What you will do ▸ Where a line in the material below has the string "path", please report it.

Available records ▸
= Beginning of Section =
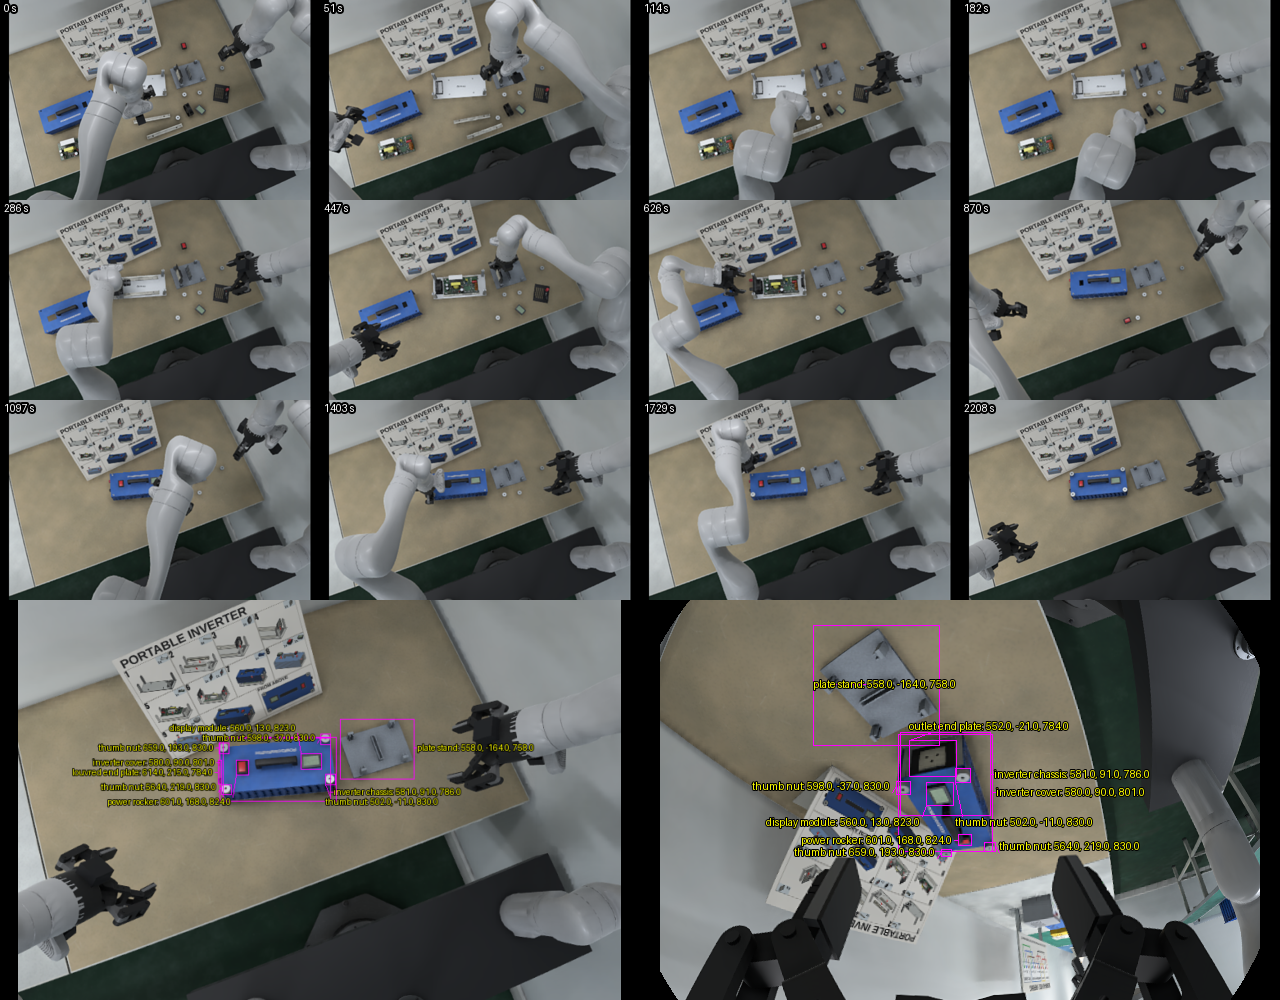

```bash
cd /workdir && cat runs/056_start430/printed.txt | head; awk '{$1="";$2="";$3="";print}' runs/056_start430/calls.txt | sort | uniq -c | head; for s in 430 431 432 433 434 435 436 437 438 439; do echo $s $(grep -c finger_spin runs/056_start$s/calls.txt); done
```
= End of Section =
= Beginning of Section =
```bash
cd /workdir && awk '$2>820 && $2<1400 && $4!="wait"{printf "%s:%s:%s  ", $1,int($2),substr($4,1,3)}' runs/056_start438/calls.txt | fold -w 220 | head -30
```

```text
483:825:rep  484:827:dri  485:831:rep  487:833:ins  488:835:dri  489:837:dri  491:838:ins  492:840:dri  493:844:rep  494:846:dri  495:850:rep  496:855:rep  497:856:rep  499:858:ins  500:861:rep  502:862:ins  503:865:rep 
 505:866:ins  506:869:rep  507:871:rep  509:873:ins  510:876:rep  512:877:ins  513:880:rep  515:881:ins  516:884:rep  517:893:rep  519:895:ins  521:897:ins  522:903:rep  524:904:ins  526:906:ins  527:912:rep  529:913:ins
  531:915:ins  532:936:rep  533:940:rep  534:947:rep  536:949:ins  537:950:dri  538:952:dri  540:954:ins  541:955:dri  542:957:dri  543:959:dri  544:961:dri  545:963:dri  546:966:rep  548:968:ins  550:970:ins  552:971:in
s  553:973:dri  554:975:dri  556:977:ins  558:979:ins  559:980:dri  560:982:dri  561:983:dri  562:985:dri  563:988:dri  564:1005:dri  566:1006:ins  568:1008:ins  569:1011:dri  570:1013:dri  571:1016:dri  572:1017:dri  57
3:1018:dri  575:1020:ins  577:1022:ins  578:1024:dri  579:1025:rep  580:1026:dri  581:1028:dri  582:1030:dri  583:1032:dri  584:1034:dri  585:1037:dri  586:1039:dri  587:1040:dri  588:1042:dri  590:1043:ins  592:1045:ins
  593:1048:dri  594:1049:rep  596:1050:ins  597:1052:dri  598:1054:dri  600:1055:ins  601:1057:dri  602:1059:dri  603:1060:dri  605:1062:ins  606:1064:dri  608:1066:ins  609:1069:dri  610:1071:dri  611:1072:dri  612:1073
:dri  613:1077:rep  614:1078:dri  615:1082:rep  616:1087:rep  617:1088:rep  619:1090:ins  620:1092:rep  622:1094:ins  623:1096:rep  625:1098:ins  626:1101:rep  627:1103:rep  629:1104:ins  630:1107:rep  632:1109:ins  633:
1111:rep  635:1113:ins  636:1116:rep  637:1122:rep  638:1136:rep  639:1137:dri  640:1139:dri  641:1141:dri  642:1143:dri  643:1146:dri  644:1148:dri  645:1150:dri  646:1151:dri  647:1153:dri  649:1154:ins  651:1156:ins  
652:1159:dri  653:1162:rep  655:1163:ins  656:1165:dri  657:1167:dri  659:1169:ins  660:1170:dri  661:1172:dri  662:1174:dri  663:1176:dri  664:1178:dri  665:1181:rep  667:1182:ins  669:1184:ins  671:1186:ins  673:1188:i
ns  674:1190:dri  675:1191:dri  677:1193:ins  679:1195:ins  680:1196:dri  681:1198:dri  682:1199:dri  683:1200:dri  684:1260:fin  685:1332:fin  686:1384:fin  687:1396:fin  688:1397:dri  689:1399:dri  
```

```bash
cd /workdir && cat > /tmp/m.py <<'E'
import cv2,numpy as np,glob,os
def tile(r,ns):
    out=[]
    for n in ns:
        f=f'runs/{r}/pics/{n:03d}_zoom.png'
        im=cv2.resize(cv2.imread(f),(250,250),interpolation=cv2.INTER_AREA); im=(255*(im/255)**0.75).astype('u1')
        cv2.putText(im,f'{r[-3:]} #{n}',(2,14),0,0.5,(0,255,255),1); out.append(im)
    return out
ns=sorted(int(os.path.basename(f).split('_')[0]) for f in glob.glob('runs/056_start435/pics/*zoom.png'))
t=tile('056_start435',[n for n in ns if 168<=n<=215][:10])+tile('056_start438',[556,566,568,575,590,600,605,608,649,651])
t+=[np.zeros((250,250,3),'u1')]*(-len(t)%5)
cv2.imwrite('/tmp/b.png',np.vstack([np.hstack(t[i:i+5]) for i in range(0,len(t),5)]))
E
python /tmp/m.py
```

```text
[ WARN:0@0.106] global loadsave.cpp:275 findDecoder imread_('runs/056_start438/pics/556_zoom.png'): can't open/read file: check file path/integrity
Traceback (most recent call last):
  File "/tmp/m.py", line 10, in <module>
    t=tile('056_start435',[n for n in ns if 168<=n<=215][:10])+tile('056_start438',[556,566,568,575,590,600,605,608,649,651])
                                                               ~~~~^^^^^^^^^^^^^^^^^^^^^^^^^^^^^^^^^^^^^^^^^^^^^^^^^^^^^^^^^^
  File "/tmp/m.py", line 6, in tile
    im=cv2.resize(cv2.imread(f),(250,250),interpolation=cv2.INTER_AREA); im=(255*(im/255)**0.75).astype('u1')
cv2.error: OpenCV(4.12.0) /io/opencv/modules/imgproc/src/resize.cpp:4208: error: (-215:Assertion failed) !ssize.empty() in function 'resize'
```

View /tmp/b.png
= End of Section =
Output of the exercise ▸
ns=sorted(int(os.path.basename(f).split('_')[0]) for f in glob.glob('runs/056_start435/pics/*zoom.png'))
[ WARN:0@0.106] global loadsave.cpp:275 findDecoder imread_('runs/056_start438/pics/556_zoom.png'): can't open/read file: check file path/integrity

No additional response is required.